The real clinical value of Signatera lies in tracking trends. A string of negative results over time is far more reassuring than any individual negative test. Conversely, a shift from negative to positive on a subsequent draw can flag recurrence months before it would appear on a CT scan. In colorectal cancer, Signatera detected recurrence an average of 8.7 months earlier than imaging, with some cases detected up to 16.5 months ahead. Serial monitoring is what unlocks that early warning capability.
How Negative Results Affect Treatment Decisions
One of the biggest questions patients have after a negative result is whether they can skip or shorten chemotherapy. This is an active and evolving area of oncology, but the honest answer right now is that negative results alone are not yet a standard basis for changing treatment plans. Most studies to date have been observational, meaning researchers tracked ctDNA results alongside standard care without using those results to guide therapy. Multiple clinical trials are underway testing whether it’s safe to reduce treatment for ctDNA-negative patients, but those results are still maturing.
Some oncologists do factor Signatera results into their clinical reasoning, particularly when deciding how aggressively to pursue additional therapy in borderline situations. But guidelines haven’t yet formally incorporated ctDNA-guided treatment de-escalation as standard practice. If your test is negative and you’re wondering whether you still need a recommended course of treatment, that’s a conversation worth having with your oncologist, who can weigh the test result alongside your cancer’s stage, biology, and other risk factors.
What to Expect From the Testing Schedule
Your first post-surgical Signatera test is typically drawn two to four weeks after surgery.

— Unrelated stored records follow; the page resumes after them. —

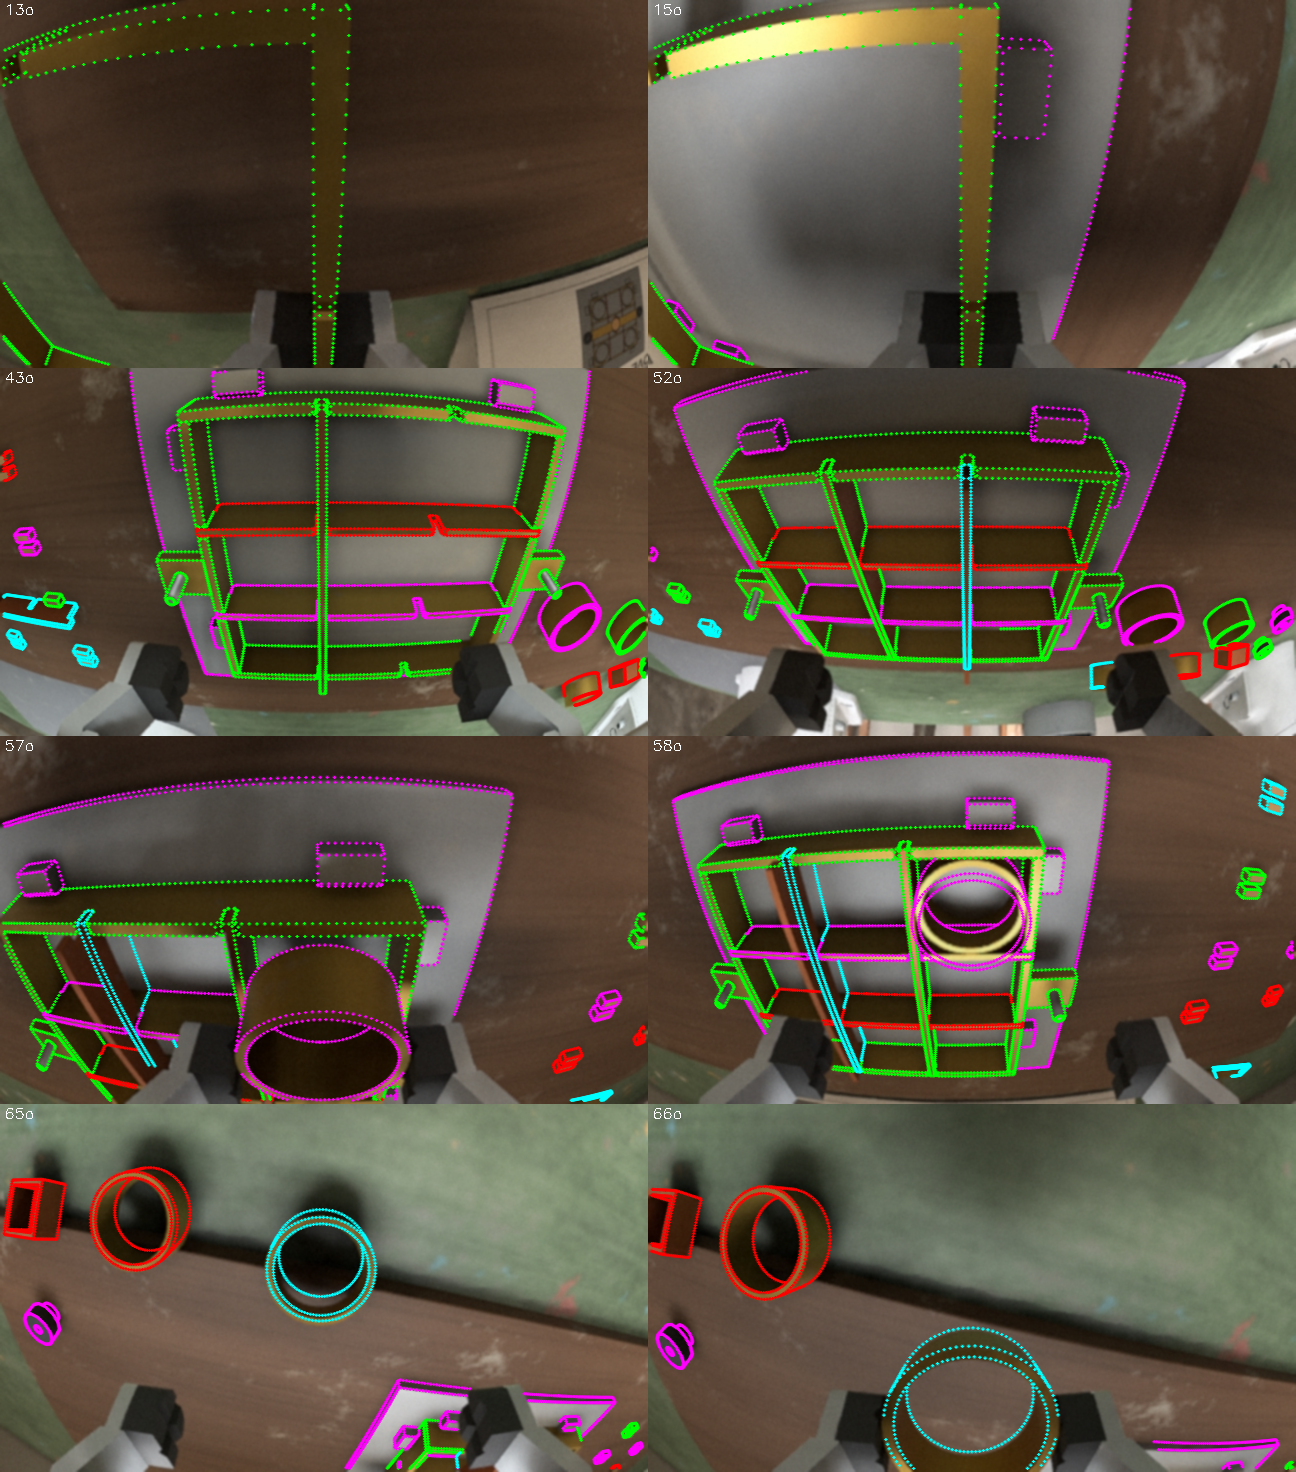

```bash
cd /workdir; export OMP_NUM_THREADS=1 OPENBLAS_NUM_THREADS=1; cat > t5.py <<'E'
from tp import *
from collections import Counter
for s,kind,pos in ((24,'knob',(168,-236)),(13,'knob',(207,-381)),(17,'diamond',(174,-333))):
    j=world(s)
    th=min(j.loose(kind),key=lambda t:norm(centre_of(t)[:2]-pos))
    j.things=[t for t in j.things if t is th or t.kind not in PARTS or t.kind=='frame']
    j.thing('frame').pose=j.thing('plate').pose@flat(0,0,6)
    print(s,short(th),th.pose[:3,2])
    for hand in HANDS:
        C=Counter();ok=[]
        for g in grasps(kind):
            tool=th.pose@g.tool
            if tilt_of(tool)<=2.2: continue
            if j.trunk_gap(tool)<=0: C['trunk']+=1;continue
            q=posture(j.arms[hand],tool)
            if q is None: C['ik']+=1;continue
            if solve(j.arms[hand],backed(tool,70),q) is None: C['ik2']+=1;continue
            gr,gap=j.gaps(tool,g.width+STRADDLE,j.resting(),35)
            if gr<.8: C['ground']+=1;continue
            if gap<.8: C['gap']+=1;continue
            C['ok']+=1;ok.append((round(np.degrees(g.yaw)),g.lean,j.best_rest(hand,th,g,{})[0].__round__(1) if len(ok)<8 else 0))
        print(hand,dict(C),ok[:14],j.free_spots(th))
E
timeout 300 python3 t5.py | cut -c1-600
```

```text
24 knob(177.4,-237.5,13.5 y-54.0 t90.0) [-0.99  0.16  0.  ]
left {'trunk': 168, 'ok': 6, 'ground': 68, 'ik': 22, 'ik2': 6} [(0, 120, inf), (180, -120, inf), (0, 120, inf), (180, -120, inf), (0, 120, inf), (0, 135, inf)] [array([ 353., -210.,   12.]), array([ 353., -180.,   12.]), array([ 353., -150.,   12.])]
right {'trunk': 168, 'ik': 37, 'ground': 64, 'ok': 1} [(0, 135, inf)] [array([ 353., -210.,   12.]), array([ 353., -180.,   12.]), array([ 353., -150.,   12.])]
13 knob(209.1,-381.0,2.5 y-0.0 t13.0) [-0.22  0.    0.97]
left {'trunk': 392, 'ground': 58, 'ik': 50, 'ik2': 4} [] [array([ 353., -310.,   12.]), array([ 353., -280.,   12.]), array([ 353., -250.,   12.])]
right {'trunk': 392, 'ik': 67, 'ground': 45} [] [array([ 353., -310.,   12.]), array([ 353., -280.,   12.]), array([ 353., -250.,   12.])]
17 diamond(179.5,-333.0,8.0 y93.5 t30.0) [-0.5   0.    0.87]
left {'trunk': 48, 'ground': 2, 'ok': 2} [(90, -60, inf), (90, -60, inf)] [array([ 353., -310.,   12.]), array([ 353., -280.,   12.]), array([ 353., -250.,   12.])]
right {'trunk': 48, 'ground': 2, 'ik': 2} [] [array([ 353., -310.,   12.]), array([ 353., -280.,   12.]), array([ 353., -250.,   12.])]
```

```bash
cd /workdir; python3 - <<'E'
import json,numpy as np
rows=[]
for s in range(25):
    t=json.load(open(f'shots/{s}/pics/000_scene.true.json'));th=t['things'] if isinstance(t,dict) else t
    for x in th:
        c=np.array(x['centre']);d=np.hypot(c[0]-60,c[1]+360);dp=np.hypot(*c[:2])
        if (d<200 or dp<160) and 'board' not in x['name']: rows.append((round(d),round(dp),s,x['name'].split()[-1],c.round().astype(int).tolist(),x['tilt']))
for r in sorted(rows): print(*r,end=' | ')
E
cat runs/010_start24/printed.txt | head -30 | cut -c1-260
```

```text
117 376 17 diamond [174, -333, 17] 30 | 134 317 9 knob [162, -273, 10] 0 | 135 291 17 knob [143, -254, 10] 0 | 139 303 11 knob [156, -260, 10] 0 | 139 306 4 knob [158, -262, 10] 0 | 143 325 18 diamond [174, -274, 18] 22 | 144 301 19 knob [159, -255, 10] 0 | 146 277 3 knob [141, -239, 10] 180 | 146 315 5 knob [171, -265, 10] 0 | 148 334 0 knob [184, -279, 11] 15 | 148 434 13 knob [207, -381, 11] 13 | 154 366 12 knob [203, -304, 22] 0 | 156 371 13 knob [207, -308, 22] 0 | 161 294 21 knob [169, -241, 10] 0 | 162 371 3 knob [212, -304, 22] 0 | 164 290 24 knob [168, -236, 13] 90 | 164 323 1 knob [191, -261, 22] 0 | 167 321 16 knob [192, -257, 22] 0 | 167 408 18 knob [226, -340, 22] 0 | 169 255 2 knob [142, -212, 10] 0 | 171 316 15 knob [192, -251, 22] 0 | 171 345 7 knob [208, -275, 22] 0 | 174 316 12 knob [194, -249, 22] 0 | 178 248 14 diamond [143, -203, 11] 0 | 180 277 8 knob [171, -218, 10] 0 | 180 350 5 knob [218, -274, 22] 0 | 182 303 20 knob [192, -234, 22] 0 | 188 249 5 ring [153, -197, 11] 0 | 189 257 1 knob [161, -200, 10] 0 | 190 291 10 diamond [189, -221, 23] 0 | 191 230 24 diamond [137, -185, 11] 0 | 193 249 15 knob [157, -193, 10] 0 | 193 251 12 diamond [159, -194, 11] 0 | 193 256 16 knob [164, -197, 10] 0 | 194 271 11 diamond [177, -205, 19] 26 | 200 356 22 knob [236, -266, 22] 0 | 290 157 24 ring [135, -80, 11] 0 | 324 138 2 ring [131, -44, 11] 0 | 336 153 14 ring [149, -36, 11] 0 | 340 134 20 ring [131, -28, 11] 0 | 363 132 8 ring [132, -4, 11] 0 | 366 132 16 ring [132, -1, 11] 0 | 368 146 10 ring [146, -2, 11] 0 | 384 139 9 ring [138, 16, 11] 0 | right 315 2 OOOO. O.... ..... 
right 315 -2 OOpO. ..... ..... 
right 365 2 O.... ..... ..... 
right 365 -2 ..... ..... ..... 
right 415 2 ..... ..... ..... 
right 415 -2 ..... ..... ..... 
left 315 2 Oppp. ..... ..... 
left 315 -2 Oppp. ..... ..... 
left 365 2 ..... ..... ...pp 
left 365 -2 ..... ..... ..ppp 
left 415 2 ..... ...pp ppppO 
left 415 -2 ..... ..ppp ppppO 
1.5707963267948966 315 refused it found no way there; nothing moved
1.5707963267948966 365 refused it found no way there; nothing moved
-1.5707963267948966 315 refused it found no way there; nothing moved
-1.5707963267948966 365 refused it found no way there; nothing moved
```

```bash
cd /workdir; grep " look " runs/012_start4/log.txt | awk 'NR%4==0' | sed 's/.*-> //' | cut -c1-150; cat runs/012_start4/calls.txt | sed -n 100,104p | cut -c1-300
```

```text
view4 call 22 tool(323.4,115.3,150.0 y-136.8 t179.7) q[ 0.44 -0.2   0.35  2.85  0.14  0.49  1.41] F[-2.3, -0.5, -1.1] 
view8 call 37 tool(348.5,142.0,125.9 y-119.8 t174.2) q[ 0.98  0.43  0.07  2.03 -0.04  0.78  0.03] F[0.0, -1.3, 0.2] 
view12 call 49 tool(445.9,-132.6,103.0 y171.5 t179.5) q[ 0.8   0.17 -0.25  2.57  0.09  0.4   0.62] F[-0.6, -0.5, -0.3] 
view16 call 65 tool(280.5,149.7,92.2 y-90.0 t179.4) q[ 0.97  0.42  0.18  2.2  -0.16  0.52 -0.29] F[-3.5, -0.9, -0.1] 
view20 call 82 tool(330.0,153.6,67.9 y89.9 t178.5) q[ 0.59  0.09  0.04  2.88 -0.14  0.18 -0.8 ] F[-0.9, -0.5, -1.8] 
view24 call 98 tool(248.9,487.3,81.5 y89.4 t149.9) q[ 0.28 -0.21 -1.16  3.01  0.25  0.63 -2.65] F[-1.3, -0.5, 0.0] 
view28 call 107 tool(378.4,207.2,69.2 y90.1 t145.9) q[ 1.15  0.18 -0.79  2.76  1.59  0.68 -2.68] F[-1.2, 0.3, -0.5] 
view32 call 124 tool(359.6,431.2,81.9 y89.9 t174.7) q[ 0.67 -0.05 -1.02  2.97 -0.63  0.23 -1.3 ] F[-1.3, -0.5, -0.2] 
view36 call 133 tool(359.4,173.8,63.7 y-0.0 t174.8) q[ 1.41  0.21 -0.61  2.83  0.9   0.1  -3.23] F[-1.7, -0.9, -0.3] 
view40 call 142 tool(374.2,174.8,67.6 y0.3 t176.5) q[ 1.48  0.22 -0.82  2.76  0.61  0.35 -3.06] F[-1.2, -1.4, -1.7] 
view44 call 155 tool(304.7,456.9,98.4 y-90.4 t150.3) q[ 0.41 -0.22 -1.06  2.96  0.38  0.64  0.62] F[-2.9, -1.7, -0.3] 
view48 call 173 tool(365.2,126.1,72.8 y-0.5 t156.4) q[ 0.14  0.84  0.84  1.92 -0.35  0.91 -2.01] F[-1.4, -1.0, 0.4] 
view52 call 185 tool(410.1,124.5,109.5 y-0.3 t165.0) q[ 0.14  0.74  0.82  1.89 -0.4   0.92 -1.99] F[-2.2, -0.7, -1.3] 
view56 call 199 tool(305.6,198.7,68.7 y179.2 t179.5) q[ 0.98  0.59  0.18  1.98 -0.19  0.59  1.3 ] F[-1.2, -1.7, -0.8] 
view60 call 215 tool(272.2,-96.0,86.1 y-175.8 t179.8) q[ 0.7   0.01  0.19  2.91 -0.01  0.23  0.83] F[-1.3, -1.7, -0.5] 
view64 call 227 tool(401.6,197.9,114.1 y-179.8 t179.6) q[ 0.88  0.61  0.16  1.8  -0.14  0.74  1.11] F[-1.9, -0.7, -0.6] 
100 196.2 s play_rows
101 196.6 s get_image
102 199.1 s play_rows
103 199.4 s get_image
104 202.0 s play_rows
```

Research in colorectal cancer has shown that testing as early as two weeks post-surgery has similar sensitivity to waiting four to eight weeks, though your oncologist may adjust the timing based on your specific situation. After that initial draw, most monitoring schedules involve repeat testing every three to six months, often for several years. The exact frequency depends on your cancer type, stage, and treatment plan.
Each blood draw is straightforward: a standard venous blood sample, no different from routine lab work. Results typically take one to two weeks. If you receive a negative result, your care team will likely continue the scheduled monitoring cadence rather than stopping testing altogether, precisely because the value of this tool comes from watching for changes over time rather than relying on any single result.